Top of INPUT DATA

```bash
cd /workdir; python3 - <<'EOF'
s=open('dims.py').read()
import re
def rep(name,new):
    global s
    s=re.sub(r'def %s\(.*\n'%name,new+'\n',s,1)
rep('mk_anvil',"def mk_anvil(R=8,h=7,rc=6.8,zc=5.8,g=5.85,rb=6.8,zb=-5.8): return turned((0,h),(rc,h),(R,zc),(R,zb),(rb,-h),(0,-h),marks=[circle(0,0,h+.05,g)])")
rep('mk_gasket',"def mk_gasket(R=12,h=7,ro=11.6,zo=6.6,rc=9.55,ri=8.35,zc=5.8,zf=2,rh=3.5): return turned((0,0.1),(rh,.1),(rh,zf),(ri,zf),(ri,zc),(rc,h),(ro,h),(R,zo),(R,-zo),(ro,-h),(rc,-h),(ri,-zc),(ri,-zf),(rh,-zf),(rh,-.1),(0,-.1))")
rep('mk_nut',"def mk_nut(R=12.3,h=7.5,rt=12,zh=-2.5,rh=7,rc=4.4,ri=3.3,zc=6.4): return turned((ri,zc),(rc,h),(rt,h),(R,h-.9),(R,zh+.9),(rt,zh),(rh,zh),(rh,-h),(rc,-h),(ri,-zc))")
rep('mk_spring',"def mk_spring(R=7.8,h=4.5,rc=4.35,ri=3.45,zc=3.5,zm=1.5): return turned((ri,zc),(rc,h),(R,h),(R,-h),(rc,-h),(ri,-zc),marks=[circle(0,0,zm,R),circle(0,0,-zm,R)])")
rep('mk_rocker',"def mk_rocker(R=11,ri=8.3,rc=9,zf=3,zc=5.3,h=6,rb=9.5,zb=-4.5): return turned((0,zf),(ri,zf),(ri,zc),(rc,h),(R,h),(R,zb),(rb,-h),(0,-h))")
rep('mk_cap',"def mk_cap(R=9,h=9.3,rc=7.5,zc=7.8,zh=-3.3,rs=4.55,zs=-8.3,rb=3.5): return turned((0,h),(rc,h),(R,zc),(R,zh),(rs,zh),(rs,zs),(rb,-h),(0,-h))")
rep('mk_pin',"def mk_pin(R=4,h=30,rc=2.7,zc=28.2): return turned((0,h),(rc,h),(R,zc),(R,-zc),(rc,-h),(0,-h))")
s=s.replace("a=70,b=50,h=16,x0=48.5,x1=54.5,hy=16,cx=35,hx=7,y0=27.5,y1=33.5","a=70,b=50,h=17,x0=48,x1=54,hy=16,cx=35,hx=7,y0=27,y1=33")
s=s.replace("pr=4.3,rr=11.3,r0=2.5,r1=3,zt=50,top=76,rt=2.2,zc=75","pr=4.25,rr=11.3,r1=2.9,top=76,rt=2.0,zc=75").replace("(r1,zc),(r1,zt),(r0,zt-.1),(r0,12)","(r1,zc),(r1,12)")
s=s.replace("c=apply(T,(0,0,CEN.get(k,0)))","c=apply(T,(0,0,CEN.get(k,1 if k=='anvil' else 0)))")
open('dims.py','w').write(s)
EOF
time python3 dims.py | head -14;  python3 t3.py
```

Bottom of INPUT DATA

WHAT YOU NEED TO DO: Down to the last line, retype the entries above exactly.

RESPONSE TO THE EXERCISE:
```bash
cd /workdir; python3 - <<'EOF'
s=open('dims.py').read()
import re
def rep(name,new):
    global s
    s=re.sub(r'def %s\(.*\n'%name,new+'\n',s,1)
rep('mk_anvil',"def mk_anvil(R=8,h=7,rc=6.8,zc=5.8,g=5.85,rb=6.8,zb=-5.8): return turned((0,h),(rc,h),(R,zc),(R,zb),(rb,-h),(0,-h),marks=[circle(0,0,h+.05,g)])")
rep('mk_gasket',"def mk_gasket(R=12,h=7,ro=11.6,zo=6.6,rc=9.55,ri=8.35,zc=5.8,zf=2,rh=3.5): return turned((0,0.1),(rh,.1),(rh,zf),(ri,zf),(ri,zc),(rc,h),(ro,h),(R,zo),(R,-zo),(ro,-h),(rc,-h),(ri,-zc),(ri,-zf),(rh,-zf),(rh,-.1),(0,-.1))")
rep('mk_nut',"def mk_nut(R=12.3,h=7.5,rt=12,zh=-2.5,rh=7,rc=4.4,ri=3.3,zc=6.4): return turned((ri,zc),(rc,h),(rt,h),(R,h-.9),(R,zh+.9),(rt,zh),(rh,zh),(rh,-h),(rc,-h),(ri,-zc))")
rep('mk_spring',"def mk_spring(R=7.8,h=4.5,rc=4.35,ri=3.45,zc=3.5,zm=1.5): return turned((ri,zc),(rc,h),(R,h),(R,-h),(rc,-h),(ri,-zc),marks=[circle(0,0,zm,R),circle(0,0,-zm,R)])")
rep('mk_rocker',"def mk_rocker(R=11,ri=8.3,rc=9,zf=3,zc=5.3,h=6,rb=9.5,zb=-4.5): return turned((0,zf),(ri,zf),(ri,zc),(rc,h),(R,h),(R,zb),(rb,-h),(0,-h))")
rep('mk_cap',"def mk_cap(R=9,h=9.3,rc=7.5,zc=7.8,zh=-3.3,rs=4.55,zs=-8.3,rb=3.5): return turned((0,h),(rc,h),(R,zc),(R,zh),(rs,zh),(rs,zs),(rb,-h),(0,-h))")
rep('mk_pin',"def mk_pin(R=4,h=30,rc=2.7,zc=28.2): return turned((0,h),(rc,h),(R,zc),(R,-zc),(rc,-h),(0,-h))")
s=s.replace("a=70,b=50,h=16,x0=48.5,x1=54.5,hy=16,cx=35,hx=7,y0=27.5,y1=33.5","a=70,b=50,h=17,x0=48,x1=54,hy=16,cx=35,hx=7,y0=27,y1=33")
s=s.replace("pr=4.3,rr=11.3,r0=2.5,r1=3,zt=50,top=76,rt=2.2,zc=75","pr=4.25,rr=11.3,r1=2.9,top=76,rt=2.0,zc=75").replace("(r1,zc),(r1,zt),(r0,zt-.1),(r0,12)","(r1,zc),(r1,12)")
s=s.replace("c=apply(T,(0,0,CEN.get(k,0)))","c=apply(T,(0,0,CEN.get(k,1 if k=='anvil' else 0)))")
open('dims.py','w').write(s)
EOF
time python3 dims.py | head -14;  python3 t3.py
```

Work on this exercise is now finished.